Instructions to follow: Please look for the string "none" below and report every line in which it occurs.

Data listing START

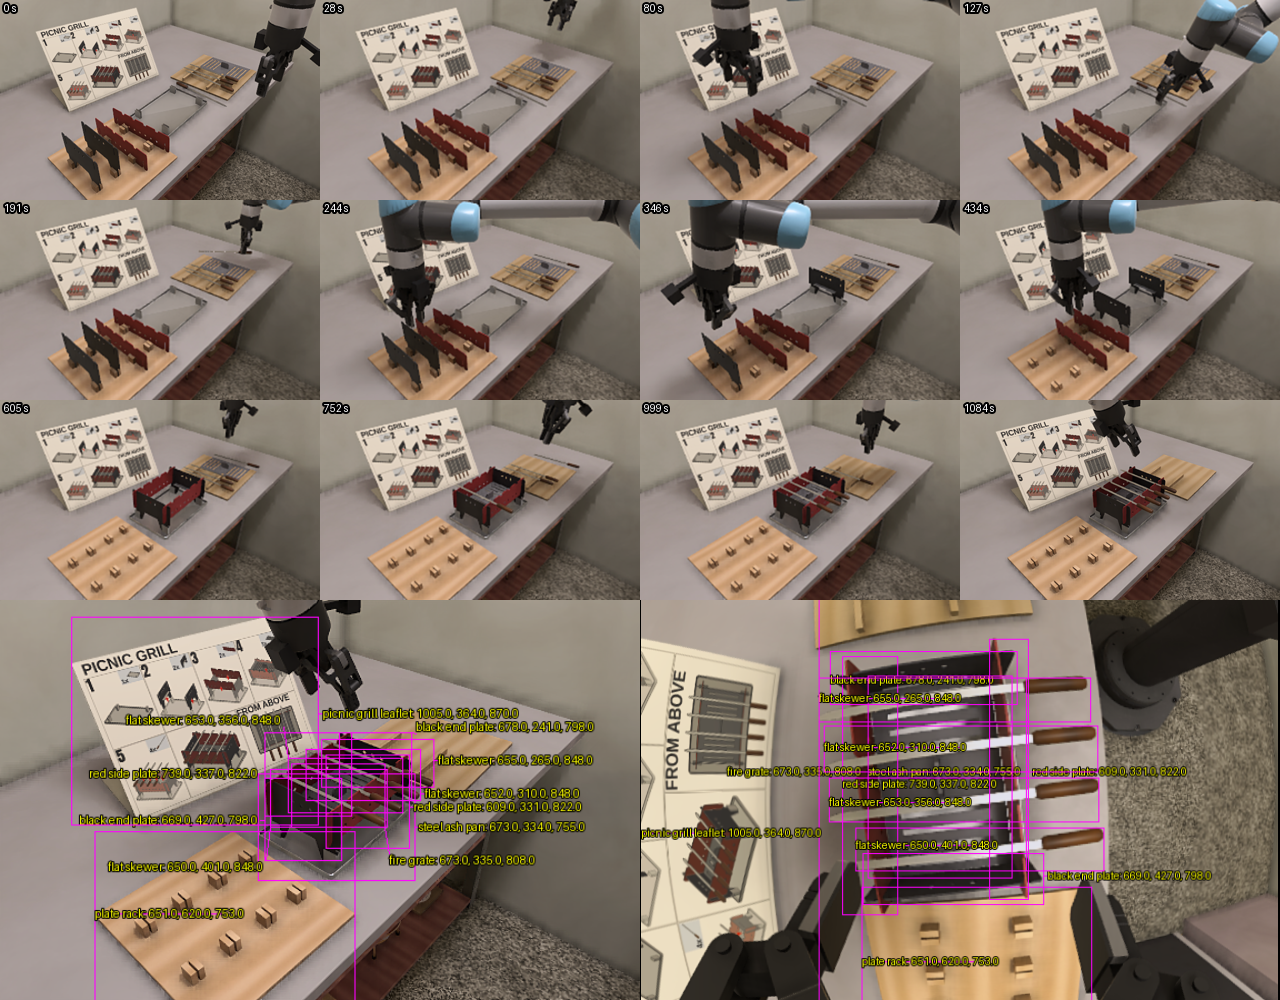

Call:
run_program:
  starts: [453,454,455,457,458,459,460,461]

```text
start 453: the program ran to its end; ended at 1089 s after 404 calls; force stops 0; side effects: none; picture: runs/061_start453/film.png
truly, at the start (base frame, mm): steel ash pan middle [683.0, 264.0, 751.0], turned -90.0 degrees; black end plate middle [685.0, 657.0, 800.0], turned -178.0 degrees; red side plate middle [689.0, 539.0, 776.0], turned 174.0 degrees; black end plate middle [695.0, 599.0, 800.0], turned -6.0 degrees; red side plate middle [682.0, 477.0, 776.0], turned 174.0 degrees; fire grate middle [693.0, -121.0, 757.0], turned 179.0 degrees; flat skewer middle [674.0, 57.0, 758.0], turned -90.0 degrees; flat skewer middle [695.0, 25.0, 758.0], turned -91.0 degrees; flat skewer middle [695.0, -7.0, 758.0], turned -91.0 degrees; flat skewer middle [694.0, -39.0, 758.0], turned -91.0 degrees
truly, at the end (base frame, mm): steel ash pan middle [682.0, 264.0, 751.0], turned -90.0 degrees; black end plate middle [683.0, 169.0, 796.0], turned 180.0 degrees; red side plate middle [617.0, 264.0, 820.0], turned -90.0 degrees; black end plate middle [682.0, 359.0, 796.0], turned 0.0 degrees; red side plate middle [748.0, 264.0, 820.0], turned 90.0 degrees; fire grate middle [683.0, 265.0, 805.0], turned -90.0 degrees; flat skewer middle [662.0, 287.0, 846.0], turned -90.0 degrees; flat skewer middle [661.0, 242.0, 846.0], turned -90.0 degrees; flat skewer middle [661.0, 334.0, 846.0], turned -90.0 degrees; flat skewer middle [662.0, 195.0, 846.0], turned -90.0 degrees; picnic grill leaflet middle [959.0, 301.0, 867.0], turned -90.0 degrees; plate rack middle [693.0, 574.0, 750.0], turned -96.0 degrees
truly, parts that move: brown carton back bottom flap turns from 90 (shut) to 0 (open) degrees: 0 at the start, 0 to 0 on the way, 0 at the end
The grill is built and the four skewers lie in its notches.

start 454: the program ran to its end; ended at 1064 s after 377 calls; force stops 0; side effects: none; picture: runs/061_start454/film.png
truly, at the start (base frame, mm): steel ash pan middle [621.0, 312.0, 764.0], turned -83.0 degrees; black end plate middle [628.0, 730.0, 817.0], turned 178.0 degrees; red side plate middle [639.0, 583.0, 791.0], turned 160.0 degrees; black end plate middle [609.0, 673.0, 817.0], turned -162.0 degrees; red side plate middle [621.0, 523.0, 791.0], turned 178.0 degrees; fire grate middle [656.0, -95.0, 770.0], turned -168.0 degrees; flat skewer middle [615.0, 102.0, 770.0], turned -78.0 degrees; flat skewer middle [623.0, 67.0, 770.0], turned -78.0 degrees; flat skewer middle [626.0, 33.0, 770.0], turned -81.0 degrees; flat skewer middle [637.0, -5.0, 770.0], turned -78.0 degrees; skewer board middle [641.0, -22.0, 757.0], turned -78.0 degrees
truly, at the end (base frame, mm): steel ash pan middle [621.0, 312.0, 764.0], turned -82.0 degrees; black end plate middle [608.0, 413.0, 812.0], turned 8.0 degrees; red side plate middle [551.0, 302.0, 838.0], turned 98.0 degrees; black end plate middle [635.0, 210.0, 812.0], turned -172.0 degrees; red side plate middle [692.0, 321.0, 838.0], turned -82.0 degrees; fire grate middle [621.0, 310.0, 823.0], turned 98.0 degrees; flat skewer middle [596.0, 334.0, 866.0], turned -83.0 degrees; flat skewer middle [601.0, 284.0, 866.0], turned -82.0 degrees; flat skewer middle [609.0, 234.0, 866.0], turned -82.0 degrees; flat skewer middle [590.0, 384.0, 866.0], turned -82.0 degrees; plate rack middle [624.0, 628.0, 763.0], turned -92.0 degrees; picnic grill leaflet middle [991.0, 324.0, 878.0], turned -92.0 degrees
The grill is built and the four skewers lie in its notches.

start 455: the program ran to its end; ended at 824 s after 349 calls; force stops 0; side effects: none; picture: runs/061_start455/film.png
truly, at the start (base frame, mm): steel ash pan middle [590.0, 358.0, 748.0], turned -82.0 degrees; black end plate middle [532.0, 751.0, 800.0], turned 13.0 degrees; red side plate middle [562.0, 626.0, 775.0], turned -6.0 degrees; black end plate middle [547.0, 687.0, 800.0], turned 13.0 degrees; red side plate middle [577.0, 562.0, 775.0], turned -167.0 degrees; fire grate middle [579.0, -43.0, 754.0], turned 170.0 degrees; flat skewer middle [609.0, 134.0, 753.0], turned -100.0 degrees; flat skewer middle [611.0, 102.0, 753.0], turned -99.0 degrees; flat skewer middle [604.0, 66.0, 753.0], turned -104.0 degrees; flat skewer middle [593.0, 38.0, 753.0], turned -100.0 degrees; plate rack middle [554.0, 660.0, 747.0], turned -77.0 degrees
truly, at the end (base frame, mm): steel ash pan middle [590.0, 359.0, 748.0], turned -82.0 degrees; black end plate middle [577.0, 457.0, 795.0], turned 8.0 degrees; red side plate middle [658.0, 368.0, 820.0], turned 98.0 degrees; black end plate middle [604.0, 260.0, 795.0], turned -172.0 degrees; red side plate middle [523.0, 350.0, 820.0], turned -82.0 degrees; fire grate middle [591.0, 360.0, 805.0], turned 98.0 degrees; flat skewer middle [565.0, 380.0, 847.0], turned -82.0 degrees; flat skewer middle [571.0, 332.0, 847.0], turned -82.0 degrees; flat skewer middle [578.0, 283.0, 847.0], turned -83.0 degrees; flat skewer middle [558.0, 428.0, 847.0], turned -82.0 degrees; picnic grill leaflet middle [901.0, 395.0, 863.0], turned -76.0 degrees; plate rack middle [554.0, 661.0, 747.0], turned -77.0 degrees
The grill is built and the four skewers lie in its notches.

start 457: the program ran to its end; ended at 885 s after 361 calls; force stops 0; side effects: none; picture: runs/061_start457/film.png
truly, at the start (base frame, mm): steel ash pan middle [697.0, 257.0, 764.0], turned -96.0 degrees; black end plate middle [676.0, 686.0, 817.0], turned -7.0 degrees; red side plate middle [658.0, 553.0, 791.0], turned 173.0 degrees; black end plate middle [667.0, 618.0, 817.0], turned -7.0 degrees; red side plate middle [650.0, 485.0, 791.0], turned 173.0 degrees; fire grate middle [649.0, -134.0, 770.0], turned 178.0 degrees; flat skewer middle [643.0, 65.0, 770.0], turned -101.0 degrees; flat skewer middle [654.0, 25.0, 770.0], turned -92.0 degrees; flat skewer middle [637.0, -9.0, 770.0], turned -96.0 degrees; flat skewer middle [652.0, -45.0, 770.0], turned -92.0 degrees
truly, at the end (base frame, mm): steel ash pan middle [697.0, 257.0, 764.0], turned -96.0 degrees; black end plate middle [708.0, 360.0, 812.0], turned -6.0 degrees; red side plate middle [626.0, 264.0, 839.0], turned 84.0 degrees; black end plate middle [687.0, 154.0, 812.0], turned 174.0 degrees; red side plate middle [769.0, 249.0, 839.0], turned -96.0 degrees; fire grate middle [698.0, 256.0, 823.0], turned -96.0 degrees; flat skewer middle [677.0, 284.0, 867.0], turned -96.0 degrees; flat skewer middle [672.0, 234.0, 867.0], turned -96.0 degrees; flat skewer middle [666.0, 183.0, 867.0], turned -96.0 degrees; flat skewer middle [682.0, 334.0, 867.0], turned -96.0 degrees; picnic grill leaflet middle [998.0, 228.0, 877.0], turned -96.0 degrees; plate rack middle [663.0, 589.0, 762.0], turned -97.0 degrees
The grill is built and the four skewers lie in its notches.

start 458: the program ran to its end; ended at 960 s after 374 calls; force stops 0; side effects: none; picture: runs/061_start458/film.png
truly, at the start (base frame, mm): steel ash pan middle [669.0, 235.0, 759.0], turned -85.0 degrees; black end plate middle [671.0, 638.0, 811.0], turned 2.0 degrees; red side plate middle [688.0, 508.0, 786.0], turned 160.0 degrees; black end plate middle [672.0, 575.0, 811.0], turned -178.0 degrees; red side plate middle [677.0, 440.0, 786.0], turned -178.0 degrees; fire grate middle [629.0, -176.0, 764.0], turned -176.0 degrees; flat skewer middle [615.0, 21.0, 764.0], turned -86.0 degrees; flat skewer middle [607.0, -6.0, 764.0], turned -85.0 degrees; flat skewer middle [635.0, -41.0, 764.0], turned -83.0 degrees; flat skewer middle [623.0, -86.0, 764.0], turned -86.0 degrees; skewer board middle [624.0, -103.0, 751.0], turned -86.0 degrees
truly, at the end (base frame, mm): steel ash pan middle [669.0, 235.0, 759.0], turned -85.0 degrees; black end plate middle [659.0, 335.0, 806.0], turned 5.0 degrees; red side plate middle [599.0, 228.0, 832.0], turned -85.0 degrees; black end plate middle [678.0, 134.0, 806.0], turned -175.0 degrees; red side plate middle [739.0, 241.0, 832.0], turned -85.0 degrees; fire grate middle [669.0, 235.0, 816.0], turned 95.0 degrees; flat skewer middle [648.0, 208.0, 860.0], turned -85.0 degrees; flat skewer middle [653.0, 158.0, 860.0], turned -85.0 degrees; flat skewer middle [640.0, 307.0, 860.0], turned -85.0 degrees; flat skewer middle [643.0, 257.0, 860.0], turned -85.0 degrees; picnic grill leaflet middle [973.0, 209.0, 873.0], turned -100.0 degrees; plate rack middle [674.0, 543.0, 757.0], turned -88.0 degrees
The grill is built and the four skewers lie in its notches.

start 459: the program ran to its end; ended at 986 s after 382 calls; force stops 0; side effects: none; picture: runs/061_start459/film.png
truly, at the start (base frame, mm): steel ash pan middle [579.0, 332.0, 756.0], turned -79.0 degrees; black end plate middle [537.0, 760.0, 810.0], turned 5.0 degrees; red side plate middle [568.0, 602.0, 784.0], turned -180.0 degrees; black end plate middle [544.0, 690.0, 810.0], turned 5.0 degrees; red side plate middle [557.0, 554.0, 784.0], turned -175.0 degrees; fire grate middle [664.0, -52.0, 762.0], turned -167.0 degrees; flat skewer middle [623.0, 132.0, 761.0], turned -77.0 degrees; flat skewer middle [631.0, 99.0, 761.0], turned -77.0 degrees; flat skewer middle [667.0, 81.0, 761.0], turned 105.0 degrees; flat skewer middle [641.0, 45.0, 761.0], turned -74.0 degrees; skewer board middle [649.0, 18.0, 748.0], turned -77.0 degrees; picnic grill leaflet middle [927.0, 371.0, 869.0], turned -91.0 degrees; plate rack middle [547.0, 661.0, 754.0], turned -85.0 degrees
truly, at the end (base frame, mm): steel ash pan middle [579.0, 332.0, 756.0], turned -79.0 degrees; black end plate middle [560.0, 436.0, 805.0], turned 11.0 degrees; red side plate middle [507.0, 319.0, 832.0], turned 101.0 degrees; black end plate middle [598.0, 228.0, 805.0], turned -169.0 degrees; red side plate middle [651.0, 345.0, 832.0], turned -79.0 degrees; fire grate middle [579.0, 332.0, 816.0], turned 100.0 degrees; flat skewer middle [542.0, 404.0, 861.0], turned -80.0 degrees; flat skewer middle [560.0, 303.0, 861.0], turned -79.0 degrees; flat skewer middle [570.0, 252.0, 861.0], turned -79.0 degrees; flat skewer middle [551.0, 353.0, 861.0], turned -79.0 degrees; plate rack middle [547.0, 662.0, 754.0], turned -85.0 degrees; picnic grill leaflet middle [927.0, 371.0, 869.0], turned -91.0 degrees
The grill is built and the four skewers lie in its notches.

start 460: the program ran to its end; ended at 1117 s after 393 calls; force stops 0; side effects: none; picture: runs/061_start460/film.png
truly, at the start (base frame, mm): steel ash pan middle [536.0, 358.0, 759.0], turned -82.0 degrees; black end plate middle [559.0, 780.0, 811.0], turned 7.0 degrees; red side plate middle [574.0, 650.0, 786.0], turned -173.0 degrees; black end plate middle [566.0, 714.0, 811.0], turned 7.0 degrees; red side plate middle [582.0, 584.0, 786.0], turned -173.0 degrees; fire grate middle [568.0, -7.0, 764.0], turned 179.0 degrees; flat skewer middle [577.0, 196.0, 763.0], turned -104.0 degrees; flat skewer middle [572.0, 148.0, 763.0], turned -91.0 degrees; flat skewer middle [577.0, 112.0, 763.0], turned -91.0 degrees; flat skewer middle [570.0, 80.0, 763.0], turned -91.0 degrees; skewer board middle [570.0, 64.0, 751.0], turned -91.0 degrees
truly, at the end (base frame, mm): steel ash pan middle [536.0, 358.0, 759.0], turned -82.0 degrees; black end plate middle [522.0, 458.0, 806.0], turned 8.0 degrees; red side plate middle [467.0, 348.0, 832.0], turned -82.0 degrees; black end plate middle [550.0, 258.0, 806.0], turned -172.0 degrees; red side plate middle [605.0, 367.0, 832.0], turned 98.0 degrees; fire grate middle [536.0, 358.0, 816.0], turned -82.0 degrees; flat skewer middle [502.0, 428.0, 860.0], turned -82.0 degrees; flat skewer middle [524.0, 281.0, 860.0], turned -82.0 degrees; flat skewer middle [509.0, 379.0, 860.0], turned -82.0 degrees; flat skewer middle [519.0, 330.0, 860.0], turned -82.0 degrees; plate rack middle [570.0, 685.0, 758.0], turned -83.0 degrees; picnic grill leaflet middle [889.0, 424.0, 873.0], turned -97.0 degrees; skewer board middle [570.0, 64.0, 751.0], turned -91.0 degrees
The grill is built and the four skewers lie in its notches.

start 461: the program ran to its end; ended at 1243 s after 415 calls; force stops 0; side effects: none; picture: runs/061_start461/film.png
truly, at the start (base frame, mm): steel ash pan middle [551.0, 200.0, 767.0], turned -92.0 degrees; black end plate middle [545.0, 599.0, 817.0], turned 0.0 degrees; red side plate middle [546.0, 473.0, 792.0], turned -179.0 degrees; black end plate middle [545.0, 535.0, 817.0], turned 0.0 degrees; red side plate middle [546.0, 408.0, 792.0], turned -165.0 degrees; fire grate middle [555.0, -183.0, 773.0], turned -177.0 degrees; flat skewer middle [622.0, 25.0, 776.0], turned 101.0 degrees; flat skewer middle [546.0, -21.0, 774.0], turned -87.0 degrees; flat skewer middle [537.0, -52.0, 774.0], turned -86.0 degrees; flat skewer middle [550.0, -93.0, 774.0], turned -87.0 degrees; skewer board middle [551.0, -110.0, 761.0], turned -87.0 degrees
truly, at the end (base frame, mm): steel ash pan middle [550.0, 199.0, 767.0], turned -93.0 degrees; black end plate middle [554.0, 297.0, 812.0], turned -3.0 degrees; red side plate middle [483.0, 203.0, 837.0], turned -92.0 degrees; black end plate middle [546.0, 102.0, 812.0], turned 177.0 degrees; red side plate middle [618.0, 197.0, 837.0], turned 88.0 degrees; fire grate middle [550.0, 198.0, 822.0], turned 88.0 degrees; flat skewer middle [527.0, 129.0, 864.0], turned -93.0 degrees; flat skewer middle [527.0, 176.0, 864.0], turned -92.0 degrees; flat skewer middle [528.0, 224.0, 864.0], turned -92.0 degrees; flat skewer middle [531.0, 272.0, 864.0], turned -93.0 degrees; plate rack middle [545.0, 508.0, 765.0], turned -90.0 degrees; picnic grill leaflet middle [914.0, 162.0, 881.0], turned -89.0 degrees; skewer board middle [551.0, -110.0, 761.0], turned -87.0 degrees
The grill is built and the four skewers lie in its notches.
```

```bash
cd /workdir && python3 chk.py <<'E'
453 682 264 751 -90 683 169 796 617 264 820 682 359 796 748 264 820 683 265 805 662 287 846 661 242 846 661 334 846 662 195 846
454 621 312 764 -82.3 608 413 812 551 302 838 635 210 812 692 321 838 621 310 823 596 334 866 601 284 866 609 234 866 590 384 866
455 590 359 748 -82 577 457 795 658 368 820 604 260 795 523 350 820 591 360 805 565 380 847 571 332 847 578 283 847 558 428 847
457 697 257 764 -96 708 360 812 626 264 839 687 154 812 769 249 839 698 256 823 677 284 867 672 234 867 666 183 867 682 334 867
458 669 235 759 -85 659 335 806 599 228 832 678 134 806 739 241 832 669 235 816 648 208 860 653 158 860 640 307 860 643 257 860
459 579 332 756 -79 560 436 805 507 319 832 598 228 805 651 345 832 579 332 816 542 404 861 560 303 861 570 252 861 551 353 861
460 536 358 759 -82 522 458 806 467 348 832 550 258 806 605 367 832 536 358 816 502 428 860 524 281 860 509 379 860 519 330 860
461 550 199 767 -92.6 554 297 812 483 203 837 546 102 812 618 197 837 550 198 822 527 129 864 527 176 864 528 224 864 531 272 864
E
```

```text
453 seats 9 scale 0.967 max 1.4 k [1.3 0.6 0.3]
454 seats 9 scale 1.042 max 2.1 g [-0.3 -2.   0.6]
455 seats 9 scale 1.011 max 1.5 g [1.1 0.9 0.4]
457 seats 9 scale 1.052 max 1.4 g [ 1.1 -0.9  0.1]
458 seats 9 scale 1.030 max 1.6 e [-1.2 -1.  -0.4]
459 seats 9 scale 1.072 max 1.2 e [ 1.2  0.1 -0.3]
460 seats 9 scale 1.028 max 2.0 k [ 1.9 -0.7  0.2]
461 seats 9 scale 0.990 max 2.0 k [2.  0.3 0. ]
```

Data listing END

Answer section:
start 453: the program ran to its end; ended at 1089 s after 404 calls; force stops 0; side effects: none; picture: runs/061_start453/film.png
start 454: the program ran to its end; ended at 1064 s after 377 calls; force stops 0; side effects: none; picture: runs/061_start454/film.png
start 455: the program ran to its end; ended at 824 s after 349 calls; force stops 0; side effects: none; picture: runs/061_start455/film.png
start 457: the program ran to its end; ended at 885 s after 361 calls; force stops 0; side effects: none; picture: runs/061_start457/film.png
start 458: the program ran to its end; ended at 960 s after 374 calls; force stops 0; side effects: none; picture: runs/061_start458/film.png
start 459: the program ran to its end; ended at 986 s after 382 calls; force stops 0; side effects: none; picture: runs/061_start459/film.png
start 460: the program ran to its end; ended at 1117 s after 393 calls; force stops 0; side effects: none; picture: runs/061_start460/film.png
start 461: the program ran to its end; ended at 1243 s after 415 calls; force stops 0; side effects: none; picture: runs/061_start461/film.png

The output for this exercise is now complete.